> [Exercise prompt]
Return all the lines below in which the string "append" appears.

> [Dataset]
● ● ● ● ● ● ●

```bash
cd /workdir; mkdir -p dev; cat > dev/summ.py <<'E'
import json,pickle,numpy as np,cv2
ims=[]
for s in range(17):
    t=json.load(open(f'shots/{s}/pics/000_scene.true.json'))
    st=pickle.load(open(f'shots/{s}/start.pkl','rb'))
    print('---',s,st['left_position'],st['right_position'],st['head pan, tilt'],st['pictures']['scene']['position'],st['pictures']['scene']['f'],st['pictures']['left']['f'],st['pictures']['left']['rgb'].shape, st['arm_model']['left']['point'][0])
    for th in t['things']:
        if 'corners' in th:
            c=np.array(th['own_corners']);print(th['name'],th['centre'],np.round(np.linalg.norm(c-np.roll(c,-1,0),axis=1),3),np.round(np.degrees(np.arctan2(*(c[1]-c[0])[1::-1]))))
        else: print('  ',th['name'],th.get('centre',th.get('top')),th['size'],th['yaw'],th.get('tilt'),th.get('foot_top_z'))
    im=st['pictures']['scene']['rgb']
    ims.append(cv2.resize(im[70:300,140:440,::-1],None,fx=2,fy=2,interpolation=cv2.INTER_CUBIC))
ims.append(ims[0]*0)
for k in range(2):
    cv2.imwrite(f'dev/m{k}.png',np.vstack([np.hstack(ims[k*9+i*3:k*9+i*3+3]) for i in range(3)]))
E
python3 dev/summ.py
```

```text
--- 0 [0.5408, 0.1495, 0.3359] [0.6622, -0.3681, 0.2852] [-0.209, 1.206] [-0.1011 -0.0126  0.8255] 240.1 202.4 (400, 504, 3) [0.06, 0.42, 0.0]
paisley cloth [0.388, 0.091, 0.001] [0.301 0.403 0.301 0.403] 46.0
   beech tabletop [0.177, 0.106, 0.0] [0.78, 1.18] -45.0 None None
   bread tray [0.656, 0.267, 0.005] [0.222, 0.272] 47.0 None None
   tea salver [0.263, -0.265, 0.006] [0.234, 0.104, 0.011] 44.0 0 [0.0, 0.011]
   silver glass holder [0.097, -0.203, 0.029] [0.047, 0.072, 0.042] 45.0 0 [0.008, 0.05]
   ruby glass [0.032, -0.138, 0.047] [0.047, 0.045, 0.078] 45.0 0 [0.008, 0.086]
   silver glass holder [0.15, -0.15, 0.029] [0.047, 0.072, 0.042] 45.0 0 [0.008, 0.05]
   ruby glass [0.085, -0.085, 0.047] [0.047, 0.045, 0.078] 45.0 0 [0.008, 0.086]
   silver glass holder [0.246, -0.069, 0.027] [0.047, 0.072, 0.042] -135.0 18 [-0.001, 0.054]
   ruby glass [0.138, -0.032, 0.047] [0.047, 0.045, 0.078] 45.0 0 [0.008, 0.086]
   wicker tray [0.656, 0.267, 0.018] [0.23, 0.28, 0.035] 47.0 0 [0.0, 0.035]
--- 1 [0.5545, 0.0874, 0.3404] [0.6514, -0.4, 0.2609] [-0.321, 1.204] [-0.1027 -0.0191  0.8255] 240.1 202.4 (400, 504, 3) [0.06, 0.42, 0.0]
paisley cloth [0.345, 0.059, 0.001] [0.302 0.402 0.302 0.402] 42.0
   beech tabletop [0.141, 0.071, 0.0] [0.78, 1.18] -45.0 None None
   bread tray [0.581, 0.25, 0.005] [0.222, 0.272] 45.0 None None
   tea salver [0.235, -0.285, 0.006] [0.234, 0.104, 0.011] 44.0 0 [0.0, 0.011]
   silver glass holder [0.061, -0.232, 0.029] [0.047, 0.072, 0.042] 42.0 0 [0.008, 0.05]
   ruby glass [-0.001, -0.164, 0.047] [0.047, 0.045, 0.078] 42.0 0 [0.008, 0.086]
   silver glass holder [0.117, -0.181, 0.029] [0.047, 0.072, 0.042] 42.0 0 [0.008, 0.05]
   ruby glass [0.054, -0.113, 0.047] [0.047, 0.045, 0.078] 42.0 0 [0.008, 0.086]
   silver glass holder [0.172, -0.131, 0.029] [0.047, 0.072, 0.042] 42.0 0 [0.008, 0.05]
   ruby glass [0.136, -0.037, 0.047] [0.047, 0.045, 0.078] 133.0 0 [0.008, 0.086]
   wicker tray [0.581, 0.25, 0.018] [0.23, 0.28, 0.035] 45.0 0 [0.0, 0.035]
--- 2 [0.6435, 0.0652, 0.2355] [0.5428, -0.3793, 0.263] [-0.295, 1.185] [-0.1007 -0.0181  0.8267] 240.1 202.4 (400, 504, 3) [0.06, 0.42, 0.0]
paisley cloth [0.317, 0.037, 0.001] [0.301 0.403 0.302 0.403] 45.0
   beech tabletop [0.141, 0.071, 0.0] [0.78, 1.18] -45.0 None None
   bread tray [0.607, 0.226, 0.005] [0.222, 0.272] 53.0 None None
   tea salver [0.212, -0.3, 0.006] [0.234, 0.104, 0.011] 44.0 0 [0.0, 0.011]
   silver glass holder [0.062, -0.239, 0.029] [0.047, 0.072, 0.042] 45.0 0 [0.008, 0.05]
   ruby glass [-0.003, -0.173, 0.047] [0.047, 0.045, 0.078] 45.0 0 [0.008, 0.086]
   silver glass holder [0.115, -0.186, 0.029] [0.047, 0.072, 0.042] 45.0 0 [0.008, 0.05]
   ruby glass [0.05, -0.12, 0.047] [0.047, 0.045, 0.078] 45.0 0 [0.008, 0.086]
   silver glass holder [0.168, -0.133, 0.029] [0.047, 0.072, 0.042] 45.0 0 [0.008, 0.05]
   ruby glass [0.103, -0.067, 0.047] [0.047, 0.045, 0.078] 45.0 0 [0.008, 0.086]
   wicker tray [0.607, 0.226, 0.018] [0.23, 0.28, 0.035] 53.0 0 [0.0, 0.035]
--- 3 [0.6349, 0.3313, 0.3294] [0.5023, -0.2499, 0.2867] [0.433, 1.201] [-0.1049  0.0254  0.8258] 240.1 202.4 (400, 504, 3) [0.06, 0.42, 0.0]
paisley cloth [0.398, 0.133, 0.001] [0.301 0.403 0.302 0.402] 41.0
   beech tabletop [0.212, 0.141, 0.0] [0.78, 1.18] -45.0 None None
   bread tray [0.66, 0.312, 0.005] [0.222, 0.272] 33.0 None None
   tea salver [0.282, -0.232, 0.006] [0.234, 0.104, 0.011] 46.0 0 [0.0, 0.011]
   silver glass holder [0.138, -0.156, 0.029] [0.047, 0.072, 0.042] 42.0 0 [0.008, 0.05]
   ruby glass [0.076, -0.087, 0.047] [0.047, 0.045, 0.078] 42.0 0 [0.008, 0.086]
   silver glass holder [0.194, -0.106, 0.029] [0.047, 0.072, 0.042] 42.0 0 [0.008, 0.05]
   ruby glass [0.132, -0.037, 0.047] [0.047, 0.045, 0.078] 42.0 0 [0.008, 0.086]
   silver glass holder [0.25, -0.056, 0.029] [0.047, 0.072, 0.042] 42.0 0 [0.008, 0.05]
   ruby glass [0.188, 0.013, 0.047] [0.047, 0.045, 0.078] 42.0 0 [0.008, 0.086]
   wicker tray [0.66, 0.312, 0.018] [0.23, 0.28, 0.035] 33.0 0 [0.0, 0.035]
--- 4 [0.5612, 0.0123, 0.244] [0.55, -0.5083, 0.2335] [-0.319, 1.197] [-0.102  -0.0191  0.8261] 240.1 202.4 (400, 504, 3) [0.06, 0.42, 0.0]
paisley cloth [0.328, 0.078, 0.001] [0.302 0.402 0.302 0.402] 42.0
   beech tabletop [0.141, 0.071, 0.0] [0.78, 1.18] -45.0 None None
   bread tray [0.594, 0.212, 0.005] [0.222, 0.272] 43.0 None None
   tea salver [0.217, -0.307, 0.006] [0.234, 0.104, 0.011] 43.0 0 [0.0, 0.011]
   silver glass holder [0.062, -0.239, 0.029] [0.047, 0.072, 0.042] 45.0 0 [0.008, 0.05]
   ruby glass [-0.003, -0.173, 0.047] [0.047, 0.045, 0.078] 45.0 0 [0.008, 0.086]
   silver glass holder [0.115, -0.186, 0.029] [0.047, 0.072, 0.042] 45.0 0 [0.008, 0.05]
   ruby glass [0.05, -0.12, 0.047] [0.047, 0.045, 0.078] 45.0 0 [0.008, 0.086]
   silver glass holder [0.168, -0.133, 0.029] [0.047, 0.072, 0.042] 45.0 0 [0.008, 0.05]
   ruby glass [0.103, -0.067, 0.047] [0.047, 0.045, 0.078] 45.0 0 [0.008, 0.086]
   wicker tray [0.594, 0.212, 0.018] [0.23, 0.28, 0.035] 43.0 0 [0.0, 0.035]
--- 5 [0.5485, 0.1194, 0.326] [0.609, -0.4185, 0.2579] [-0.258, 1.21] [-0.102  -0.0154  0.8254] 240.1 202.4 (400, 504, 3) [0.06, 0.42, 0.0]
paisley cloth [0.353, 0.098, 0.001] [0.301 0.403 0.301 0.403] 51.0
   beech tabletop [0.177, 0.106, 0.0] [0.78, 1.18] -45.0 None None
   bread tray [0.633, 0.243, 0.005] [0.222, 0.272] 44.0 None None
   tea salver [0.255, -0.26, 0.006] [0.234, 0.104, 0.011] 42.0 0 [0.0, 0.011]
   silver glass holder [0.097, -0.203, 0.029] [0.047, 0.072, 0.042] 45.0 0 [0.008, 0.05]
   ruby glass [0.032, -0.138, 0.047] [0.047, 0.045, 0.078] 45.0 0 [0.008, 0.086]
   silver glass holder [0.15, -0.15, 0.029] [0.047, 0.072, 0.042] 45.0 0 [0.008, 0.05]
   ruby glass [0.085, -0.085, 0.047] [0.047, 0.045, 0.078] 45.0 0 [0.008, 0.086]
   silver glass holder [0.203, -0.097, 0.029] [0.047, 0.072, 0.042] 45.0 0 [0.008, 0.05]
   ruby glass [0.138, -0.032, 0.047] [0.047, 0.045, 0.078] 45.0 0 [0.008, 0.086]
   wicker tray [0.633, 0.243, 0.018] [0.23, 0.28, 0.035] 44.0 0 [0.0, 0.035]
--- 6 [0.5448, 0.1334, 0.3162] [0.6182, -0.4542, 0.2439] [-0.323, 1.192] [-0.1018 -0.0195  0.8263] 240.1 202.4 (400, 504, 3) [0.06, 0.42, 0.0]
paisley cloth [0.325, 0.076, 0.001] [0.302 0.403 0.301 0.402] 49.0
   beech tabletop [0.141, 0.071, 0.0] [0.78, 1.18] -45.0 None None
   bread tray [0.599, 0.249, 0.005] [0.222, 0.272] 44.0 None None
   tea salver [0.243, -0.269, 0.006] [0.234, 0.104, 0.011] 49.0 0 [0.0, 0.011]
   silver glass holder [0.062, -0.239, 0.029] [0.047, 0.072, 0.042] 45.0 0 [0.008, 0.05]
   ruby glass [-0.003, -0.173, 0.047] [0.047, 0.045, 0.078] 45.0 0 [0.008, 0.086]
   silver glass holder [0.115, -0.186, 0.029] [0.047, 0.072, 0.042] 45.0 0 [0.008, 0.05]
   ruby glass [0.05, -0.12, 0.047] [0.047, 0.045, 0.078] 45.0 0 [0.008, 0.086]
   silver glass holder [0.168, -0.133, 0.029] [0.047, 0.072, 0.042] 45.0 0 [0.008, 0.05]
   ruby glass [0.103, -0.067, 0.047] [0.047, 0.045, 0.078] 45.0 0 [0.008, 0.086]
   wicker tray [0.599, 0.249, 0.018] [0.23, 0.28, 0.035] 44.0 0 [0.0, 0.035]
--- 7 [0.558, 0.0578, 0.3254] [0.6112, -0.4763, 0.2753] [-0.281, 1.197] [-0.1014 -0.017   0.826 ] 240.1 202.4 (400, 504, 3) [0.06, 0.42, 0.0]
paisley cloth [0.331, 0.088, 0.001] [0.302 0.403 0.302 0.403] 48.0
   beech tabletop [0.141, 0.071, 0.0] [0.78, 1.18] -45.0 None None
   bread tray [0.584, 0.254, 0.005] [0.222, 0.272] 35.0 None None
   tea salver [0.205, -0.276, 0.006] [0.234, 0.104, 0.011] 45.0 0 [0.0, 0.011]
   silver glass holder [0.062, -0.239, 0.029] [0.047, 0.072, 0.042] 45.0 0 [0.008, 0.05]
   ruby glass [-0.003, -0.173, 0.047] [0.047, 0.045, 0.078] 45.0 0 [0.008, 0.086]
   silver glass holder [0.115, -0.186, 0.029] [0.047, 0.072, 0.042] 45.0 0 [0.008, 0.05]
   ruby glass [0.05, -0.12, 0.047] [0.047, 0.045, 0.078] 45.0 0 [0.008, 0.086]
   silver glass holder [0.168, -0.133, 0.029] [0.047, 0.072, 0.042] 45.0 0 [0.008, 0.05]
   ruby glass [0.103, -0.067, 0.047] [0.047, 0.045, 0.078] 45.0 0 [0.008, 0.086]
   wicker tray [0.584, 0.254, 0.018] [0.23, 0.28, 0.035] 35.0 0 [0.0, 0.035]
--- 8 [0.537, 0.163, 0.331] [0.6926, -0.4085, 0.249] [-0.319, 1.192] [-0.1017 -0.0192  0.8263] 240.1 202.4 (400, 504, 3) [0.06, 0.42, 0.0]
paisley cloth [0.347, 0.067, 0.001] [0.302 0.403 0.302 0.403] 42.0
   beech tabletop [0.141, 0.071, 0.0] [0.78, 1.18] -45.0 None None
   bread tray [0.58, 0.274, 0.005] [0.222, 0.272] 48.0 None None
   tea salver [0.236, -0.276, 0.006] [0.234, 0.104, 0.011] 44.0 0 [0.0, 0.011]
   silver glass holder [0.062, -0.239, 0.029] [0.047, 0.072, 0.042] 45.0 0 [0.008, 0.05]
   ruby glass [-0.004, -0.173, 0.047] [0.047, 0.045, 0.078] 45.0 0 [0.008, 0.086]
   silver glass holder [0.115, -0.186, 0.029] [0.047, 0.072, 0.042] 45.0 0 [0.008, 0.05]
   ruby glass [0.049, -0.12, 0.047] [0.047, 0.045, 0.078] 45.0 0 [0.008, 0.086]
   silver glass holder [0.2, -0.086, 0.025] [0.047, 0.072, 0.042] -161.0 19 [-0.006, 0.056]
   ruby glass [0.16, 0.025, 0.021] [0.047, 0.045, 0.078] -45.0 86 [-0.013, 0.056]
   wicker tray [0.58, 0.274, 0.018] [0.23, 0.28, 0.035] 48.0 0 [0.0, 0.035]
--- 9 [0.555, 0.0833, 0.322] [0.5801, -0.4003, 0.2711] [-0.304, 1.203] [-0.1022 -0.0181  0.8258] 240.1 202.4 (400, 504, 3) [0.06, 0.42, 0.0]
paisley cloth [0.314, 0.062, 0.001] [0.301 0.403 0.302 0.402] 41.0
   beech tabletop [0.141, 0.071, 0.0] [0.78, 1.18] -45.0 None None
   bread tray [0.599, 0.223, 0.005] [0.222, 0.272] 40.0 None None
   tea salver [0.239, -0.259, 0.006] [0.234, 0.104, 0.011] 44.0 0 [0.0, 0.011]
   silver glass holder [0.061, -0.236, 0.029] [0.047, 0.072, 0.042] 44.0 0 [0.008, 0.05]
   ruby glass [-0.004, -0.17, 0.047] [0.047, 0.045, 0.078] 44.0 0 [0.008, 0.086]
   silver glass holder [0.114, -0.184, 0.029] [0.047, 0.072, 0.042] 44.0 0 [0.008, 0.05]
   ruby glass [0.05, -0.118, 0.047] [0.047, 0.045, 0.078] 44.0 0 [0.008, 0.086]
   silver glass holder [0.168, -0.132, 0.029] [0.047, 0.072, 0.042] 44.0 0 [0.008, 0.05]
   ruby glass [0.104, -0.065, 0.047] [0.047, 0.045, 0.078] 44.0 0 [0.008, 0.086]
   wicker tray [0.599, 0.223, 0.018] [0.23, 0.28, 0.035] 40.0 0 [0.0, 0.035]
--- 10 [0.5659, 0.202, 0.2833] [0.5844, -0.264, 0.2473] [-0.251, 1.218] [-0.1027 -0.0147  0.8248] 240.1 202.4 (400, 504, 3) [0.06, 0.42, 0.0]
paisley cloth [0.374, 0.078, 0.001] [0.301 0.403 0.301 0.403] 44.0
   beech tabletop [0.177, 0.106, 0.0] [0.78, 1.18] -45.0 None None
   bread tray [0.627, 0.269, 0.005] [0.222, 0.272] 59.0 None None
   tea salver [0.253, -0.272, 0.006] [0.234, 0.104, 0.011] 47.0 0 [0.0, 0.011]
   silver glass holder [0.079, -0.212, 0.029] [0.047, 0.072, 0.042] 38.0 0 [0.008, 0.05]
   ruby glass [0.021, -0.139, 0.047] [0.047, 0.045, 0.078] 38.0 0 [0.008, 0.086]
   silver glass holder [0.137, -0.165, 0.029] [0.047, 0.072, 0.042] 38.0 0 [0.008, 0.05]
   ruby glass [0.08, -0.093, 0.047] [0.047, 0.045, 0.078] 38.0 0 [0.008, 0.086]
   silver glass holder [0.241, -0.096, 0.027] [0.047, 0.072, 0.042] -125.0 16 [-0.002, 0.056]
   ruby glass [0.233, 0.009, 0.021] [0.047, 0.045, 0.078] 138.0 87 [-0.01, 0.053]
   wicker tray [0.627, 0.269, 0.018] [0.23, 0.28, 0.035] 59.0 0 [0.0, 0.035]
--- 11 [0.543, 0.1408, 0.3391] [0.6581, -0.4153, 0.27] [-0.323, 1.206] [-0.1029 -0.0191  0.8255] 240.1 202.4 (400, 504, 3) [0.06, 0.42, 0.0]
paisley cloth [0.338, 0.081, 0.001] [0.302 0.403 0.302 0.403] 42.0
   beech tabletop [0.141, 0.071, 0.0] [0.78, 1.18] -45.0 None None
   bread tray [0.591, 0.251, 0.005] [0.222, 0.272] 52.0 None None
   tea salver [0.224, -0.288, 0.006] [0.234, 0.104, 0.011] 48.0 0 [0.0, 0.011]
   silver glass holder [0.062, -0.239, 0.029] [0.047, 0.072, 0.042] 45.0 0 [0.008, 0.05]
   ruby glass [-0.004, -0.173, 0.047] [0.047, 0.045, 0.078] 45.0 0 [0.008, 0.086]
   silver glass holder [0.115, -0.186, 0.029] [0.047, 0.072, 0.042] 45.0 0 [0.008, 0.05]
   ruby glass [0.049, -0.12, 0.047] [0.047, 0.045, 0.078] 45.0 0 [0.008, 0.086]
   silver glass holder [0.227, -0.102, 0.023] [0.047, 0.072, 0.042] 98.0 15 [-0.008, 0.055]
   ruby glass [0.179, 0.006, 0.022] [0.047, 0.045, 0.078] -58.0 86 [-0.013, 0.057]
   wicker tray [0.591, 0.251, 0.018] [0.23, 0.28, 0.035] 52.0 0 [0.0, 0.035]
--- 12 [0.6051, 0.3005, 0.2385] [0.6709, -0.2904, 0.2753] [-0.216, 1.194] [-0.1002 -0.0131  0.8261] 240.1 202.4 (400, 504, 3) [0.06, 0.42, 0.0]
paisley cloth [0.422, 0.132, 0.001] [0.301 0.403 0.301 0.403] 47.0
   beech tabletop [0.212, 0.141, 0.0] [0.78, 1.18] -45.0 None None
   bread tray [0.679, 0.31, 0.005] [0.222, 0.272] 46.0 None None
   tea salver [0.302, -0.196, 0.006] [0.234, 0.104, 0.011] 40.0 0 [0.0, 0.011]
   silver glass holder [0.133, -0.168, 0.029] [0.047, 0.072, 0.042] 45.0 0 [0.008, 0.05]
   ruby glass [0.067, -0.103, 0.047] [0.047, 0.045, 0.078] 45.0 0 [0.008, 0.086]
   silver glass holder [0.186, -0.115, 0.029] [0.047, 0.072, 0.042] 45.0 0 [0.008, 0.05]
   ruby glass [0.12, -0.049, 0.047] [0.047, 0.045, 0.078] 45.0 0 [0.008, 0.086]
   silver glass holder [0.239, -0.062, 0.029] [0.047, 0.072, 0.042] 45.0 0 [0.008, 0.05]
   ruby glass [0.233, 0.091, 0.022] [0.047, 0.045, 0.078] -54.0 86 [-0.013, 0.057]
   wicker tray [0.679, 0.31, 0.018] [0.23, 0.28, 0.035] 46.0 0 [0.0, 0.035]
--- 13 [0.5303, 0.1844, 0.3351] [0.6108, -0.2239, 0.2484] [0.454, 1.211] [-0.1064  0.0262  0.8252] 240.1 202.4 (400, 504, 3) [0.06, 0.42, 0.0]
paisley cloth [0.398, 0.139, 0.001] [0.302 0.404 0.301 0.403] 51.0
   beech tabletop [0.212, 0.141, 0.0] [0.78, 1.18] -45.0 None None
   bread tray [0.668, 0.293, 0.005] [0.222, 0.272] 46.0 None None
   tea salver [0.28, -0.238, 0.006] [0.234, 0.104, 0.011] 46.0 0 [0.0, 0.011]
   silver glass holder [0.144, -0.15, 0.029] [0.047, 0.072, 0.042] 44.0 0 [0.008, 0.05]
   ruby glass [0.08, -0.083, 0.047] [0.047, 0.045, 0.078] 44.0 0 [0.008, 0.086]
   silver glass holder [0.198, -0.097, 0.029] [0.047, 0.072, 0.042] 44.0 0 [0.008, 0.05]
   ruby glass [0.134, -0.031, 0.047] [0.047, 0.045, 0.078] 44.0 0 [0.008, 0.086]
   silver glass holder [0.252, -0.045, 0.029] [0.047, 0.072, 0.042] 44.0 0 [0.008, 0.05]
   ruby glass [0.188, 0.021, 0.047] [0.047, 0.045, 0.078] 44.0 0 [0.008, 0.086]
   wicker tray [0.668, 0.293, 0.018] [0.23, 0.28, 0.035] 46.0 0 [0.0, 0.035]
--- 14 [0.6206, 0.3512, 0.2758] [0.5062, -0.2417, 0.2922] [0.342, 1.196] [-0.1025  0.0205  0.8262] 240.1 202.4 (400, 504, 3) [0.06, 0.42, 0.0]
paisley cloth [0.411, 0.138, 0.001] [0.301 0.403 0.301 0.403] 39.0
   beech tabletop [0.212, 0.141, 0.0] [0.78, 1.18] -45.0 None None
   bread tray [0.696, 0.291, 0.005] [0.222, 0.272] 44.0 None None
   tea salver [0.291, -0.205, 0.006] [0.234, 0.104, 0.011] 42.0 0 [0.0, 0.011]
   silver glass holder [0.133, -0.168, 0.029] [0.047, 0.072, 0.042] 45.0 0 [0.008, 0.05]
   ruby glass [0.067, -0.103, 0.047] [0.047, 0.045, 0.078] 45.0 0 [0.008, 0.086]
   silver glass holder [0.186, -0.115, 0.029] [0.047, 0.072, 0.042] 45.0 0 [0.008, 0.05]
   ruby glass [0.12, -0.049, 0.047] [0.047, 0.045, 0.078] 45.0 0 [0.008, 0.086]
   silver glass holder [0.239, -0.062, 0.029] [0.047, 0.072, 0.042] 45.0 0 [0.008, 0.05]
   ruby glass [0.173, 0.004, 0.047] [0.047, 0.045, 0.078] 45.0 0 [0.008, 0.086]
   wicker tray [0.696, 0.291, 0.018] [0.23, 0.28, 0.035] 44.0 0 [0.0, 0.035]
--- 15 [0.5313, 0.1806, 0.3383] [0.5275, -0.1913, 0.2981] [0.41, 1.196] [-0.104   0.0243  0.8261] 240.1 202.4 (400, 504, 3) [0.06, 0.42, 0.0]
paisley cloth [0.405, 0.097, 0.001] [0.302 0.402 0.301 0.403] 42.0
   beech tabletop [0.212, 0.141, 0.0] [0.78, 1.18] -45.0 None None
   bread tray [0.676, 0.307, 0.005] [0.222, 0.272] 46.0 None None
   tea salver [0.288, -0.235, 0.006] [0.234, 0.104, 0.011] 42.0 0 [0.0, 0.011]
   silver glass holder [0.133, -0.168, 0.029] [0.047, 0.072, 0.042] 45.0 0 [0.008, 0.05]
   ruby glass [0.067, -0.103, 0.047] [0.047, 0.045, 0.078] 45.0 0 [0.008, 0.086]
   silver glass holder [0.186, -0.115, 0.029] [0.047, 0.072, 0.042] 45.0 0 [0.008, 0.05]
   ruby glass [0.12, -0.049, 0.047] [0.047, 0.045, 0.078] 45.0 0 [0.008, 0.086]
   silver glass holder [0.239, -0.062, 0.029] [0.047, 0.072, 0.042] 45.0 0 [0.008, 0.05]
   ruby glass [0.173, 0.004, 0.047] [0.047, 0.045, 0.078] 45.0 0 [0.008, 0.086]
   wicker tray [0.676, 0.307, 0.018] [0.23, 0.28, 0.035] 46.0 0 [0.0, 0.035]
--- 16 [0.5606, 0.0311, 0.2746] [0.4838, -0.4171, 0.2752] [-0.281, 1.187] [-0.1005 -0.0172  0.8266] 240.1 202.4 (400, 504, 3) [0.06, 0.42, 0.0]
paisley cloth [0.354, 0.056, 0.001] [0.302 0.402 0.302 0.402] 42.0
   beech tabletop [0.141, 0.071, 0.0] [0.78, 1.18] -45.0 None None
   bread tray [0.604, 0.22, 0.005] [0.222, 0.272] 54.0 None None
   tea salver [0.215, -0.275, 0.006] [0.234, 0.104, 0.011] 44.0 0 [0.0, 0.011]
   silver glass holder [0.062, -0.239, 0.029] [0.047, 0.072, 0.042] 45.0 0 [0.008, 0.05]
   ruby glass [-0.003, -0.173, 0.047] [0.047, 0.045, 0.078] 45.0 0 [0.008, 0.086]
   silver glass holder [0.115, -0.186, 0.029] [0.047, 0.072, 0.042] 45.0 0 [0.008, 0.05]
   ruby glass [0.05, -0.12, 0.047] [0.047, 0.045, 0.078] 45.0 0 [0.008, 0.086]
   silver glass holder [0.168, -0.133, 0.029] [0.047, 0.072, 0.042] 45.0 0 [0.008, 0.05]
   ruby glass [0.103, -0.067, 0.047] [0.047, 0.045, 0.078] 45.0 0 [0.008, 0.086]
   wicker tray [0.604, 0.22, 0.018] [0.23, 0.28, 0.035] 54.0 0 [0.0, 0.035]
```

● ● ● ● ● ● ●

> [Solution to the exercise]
    ims.append(cv2.resize(im[70:300,140:440,::-1],None,fx=2,fy=2,interpolation=cv2.INTER_CUBIC))
ims.append(ims[0]*0)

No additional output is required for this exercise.